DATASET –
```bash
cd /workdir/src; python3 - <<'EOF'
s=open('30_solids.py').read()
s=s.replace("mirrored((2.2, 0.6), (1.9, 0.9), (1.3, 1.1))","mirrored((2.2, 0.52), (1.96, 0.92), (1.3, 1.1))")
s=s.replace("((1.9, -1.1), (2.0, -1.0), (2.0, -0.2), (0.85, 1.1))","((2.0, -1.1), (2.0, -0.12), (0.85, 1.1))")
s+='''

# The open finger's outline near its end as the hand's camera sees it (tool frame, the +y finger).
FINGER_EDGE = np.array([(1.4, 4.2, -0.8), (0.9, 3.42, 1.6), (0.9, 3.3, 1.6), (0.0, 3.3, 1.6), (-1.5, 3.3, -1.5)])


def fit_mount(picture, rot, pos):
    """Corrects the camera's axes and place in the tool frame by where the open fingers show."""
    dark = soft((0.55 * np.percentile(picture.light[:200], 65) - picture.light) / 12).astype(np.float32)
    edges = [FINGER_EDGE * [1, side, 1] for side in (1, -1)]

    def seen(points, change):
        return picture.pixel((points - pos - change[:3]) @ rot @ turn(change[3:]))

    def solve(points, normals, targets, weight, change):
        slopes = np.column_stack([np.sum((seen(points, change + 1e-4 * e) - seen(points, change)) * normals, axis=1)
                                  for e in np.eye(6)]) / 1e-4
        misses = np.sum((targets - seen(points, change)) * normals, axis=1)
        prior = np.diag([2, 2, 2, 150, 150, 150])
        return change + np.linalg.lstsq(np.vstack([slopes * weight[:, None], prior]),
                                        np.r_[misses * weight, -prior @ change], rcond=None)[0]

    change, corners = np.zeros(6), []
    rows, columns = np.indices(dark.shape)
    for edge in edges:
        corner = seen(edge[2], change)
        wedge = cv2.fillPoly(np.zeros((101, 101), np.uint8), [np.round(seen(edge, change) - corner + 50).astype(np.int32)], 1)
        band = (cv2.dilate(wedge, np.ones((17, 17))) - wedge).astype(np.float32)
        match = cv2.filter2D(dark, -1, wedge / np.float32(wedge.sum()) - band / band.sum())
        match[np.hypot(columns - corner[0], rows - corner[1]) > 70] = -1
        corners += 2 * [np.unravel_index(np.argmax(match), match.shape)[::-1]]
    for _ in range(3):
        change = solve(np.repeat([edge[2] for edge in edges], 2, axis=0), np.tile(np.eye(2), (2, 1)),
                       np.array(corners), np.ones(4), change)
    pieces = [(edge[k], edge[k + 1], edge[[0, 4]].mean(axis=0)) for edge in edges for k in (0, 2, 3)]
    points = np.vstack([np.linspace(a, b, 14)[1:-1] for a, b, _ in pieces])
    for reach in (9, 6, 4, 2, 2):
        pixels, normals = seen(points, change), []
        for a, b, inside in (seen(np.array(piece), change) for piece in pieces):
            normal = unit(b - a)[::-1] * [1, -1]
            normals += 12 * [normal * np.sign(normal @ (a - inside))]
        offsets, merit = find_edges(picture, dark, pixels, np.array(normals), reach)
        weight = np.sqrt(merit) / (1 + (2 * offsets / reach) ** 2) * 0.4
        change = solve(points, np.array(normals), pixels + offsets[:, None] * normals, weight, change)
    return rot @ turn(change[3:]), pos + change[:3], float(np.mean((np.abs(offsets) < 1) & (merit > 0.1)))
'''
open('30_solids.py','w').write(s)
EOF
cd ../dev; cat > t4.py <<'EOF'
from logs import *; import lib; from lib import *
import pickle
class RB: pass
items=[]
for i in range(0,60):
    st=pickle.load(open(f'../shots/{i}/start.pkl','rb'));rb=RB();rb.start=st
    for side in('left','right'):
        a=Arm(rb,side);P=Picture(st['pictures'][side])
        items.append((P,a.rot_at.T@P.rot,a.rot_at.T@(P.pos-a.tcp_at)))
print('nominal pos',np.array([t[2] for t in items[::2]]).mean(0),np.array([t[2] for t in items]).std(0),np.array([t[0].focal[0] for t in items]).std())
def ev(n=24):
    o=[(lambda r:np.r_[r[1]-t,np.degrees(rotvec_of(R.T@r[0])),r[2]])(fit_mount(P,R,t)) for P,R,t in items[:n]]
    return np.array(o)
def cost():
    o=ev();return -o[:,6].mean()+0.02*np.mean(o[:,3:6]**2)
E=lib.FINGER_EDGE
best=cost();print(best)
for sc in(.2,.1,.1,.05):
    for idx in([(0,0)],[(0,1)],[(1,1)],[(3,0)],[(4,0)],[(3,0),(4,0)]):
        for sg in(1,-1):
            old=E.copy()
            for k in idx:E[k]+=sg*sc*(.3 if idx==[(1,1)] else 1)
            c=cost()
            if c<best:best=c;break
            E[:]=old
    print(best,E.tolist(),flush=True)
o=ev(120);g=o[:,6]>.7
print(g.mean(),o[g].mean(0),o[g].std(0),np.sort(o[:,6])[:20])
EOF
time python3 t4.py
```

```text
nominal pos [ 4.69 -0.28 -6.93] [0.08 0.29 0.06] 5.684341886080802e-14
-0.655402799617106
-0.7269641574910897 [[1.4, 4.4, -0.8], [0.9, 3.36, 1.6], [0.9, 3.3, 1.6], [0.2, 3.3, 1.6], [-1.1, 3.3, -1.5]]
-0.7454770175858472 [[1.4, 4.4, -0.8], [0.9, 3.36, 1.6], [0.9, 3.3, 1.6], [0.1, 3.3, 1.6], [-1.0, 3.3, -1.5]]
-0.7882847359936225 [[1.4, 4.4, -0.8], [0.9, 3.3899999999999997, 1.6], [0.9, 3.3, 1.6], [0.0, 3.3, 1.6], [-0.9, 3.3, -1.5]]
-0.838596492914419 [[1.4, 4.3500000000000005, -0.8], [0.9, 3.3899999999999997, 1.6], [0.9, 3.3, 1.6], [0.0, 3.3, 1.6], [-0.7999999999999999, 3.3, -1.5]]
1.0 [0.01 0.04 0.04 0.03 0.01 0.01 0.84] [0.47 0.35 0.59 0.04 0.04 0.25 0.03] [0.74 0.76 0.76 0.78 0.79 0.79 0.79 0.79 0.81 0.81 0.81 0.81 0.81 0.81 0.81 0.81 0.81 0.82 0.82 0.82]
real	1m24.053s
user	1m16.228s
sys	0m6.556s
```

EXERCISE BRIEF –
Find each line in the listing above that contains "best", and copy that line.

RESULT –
best=cost();print(best)
            if c<best:best=c;break
    print(best,E.tolist(),flush=True)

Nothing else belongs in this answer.